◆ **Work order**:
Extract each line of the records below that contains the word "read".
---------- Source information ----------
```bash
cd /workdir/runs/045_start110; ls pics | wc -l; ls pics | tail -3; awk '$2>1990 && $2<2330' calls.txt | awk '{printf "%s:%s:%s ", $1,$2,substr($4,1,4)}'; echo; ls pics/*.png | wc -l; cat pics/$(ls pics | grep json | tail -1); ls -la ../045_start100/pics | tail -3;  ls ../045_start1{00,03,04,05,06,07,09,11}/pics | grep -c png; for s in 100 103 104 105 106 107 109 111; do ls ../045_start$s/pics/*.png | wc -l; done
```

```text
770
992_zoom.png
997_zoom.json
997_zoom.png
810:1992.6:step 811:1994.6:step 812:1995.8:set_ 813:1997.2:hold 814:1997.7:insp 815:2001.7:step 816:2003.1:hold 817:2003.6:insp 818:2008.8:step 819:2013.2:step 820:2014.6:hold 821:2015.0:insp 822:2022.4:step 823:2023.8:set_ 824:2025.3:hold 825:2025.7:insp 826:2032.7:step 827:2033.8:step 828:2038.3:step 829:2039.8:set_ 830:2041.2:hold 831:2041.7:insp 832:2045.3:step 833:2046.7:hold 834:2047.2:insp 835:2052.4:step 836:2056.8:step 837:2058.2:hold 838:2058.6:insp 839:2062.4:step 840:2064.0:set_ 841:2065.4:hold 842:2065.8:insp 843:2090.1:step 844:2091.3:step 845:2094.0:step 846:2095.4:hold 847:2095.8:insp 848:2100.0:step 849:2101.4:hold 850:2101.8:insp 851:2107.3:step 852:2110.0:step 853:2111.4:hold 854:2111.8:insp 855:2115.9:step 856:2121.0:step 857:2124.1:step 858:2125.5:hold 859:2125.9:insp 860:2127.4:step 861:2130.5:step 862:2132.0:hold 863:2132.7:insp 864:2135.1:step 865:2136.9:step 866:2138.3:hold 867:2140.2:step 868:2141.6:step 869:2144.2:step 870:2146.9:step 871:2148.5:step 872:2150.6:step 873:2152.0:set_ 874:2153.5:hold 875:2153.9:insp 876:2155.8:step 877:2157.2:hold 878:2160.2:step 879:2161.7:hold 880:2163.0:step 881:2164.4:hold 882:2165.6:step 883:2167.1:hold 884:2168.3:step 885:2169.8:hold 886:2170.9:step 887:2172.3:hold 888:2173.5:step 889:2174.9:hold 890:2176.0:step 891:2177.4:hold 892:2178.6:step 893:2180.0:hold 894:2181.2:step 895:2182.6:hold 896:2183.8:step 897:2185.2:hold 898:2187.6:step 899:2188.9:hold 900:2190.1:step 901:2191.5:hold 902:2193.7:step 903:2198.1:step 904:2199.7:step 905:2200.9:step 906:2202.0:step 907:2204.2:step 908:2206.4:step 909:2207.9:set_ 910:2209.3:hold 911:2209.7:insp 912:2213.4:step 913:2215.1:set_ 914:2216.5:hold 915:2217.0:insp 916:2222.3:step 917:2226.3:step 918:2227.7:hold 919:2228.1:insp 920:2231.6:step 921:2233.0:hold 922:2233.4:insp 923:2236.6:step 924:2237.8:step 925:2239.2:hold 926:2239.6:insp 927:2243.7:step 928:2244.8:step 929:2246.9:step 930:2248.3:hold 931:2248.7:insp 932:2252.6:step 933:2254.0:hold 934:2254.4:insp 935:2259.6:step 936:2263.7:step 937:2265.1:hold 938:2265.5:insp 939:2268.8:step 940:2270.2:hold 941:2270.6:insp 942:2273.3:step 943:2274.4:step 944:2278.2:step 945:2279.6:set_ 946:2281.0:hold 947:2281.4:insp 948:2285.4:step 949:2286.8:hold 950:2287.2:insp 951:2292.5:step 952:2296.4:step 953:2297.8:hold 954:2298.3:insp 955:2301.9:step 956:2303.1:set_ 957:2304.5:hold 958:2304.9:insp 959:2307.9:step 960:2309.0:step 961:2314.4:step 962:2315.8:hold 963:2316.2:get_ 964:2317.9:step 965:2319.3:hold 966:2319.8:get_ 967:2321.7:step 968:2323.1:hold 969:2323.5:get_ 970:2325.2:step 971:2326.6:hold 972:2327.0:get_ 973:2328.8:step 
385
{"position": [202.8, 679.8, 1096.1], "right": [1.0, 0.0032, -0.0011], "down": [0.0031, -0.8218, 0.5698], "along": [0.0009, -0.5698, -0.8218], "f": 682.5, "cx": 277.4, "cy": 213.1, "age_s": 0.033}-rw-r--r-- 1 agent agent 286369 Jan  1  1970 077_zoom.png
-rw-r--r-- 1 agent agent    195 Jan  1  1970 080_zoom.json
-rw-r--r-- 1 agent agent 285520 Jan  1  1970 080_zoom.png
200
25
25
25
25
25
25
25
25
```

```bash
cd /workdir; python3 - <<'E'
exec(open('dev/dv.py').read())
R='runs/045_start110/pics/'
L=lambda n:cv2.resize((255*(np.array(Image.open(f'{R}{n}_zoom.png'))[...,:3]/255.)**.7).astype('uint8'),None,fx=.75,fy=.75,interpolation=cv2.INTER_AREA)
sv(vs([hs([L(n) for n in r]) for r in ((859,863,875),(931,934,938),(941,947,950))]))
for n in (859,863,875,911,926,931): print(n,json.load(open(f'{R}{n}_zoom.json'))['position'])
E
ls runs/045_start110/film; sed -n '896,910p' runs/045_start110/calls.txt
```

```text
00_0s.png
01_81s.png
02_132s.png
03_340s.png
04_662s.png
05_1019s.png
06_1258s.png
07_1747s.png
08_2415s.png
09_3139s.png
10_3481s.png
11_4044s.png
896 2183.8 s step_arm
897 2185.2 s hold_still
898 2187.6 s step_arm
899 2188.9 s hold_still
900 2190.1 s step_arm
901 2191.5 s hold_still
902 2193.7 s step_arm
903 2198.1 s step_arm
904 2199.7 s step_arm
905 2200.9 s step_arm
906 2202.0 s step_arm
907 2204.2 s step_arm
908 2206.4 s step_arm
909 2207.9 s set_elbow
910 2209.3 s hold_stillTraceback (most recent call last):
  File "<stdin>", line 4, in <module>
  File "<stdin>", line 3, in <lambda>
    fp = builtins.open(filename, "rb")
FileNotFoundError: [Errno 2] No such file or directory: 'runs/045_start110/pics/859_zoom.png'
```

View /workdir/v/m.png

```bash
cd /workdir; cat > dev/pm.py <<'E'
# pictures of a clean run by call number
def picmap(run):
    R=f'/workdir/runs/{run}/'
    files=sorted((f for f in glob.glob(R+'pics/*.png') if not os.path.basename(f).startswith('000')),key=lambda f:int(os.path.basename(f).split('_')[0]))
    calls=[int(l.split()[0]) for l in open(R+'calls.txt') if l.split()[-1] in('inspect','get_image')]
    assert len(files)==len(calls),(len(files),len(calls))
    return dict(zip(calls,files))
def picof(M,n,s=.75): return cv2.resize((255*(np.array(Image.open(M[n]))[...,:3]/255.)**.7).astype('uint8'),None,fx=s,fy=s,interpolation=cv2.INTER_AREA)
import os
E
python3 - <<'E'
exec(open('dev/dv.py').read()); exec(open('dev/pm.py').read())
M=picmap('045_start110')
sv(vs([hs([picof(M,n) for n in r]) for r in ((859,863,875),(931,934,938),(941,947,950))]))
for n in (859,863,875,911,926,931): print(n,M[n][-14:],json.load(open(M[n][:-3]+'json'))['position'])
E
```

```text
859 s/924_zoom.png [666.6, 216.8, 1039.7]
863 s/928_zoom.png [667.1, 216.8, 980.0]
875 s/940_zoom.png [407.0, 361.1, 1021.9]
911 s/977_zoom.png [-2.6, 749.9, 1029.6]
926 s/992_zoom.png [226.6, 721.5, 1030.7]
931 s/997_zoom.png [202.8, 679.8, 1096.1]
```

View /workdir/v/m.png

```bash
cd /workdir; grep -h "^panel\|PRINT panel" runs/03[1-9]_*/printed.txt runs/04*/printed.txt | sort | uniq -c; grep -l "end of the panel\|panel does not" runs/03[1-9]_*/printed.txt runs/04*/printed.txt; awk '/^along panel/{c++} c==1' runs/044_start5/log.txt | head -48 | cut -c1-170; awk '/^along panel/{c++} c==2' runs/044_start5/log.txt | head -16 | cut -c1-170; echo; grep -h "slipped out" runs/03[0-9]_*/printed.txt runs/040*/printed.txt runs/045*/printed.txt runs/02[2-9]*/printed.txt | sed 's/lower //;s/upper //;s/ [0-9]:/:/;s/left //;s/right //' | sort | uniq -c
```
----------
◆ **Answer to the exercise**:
exec(open('dev/dv.py').read())
exec(open('dev/dv.py').read()); exec(open('dev/pm.py').read())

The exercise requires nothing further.